Journal Entry 8 by caroline2 from Chelmsford, Essex United Kingdom on Thursday, April 16, 2009
I pretty much agree with Suzanne12's comments above. I'm impressed by the way the author shows us Frank's character, his weakness and yearning to be seen be 'manly' and his feelings for April and his need for her love and admiration. They seem to have the American dream of a nice home, family and a comfortable life but both have aspirations for a more meaningful life. It's April that has the genuine determination to do something it about however seemingly impractical. I don't have much sympathy for either character, they seem to confuse personal excellence and superiority with spirituality which is what is missing from their lives. Suppose 'The Petrified Forest' had been a success, and April a local star, would those yearnings for meaning have been met and their lives continued happily in their despised conventional suburbia? I recognise the Wheelers feelings about their lives and the people they find themselves amongst, I heard a lot of it from my parents' (middle class) and their generation (funnily enough they would be the same age). Interesting food for thought...

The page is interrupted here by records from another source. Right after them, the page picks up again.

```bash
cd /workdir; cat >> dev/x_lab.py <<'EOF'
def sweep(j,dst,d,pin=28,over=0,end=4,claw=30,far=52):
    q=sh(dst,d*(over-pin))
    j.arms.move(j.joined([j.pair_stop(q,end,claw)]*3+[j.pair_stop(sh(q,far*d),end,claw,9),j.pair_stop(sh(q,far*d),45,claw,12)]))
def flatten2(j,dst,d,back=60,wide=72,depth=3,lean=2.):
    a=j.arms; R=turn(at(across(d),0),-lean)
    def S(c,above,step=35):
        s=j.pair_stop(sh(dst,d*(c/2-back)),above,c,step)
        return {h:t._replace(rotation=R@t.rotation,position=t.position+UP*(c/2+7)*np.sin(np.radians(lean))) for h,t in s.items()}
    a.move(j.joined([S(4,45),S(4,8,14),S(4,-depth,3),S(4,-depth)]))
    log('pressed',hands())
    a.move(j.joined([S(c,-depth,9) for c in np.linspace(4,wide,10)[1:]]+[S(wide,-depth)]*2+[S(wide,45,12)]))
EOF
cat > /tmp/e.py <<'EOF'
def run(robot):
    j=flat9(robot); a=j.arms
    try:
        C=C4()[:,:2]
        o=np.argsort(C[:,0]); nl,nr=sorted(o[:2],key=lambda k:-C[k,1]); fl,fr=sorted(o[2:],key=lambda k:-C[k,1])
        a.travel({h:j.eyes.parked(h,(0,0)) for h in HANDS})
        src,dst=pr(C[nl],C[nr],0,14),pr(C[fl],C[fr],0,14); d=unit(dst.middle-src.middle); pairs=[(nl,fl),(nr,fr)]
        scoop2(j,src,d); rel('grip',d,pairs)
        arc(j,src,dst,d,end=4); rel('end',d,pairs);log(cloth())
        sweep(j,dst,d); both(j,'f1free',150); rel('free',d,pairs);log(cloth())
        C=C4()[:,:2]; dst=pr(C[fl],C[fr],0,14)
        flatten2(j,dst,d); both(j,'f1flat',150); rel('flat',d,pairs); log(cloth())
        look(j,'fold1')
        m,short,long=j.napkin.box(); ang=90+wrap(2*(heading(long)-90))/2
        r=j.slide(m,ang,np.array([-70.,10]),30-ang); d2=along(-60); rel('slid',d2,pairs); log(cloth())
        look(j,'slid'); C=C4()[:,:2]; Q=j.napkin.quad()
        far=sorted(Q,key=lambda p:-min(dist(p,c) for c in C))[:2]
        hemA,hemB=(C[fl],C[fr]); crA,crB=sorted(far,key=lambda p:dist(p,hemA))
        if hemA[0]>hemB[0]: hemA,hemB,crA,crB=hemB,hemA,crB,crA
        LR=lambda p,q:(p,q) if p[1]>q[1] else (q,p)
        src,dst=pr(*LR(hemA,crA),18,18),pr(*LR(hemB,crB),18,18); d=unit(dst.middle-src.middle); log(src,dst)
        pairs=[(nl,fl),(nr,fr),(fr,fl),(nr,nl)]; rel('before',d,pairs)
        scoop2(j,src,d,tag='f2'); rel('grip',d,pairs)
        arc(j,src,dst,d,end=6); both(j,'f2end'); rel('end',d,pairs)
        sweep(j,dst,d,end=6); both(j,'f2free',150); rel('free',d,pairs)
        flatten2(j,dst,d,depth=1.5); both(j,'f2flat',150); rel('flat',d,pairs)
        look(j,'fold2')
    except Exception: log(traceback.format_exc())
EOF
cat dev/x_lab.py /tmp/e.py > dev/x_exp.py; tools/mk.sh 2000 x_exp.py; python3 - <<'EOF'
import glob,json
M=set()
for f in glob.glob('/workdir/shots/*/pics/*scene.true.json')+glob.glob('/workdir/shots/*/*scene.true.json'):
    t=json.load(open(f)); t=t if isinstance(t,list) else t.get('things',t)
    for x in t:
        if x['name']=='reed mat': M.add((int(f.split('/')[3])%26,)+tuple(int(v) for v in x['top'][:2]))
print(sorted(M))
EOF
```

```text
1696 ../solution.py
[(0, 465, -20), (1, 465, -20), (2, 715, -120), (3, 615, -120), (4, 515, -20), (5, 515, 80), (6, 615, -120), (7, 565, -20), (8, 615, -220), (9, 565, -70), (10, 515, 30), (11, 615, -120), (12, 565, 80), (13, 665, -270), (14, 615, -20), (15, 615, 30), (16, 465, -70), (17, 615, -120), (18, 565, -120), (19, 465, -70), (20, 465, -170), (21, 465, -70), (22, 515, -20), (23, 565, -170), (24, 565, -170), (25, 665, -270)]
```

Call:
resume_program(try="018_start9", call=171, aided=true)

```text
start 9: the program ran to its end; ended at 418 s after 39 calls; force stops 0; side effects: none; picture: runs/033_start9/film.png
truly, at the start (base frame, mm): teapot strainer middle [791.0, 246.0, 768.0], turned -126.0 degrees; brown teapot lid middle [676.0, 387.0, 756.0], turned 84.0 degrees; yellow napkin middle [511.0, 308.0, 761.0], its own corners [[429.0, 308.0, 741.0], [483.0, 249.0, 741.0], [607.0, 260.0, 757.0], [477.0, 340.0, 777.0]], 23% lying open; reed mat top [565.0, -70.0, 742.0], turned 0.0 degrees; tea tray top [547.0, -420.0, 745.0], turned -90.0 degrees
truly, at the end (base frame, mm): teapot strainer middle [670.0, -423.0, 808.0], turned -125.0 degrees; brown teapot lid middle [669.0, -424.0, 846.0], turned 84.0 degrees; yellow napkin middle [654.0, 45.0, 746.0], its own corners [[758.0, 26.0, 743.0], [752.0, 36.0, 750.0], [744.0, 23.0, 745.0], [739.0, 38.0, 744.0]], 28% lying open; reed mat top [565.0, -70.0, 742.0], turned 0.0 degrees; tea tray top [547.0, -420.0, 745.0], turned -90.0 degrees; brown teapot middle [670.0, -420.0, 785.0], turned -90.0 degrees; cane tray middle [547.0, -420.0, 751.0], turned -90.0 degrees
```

Here's an interesting quote ,that sheds a rather different light on the story, from the author in 1972 :- (1972 issue of Ploughshares), Yates detailed the title's subtext:

“ I think I meant it more as an indictment of American life in the 1950s. Because during the Fifties there was a general lust for conformity all over this country, by no means only in the suburbs — a kind of blind, desperate clinging to safety and security at any price, as exemplified politically in the Eisenhower administration and the Joe McCarthy witchhunts. Anyway, a great many Americans were deeply disturbed by all that — felt it to be an outright betrayal of our best and bravest revolutionary spirit — and that was the spirit I tried to embody in the character of April Wheeler. I meant the title to suggest that the revolutionary road of 1776 had come to something very much like a dead end in the Fifties.["

Journal Entry 9 by caroline2 at Chelmsford, Essex United Kingdom on Monday, September 7, 2009

Released 14 yrs ago (9/8/2009 UTC) at Chelmsford, Essex United Kingdom

CONTROLLED RELEASE NOTES:

CONTROLLED RELEASE NOTES:

At the Riverside Inn Victoria Road in Chelmsford about 7pm at Chelmsford Bookcrossers Meet, this month only on the SECOND Tuesday of the month!

Journal Entry 10 by katrinat from Southend-on-Sea, Essex United Kingdom on Wednesday, September 9, 2009
Picked up last night at the Chelmsford BC meet. I have seen the film and thought it was a good movie so look forward to seeing how the book compares

Journal Entry 11 by katrinat at Chelmsford, Essex United Kingdom on Wednesday, November 10, 2010
A really good read, I loved the language, the distance created through the narrative almost as if it was a commentary on something you were watching on a screen. Although, in several places I did want ro give the pair of them a slap - especially when he kept checking out the profile if his face in the mirror.
This book is going into a bookbox and will be off travelling kn the next week or so. Thanks for sharing.

Journal Entry 12 by katrinat at Chelmsford, Essex United Kingdom on Sunday, December 12, 2010
This has now gone off travelling in Soffita1's film book box, I hope that the next reader loves it as much as I did, thank you for sharing x

Journal Entry 13 by soffitta1 at Dovercourt, Essex United Kingdom on Wednesday, December 22, 2010
Arrived in my film bookbox, been wanting to read this for ages.

Journal Entry 14 by soffitta1 at Boston Tea Party, Whiteladies Rd in Clifton, Bristol United Kingdom on Wednesday, August 29, 2012

Released 11 yrs ago (8/29/2012 UTC) at Boston Tea Party, Whiteladies Rd in Clifton, Bristol United Kingdom

WILD RELEASE NOTES:

On the shelf with the papers.

Journal Entry 15 by caroline2 at Chelmsford, Essex United Kingdom on Thursday, August 30, 2012
Did you get a chance to read this in the end?

Journal Entry 16 by soffitta1 at Ávila, Ávila Spain on Friday, August 31, 2012
Yes I did, I'm just very behind on my journal entries! I thought it was really good, I liked the style of writing, the way you got more and more perspectives of the marriage crumbling. I'm glad I've read it, not sure if I'll look out for the DVD though as it seems that the tense atmosphere would be very hard to get across on screen.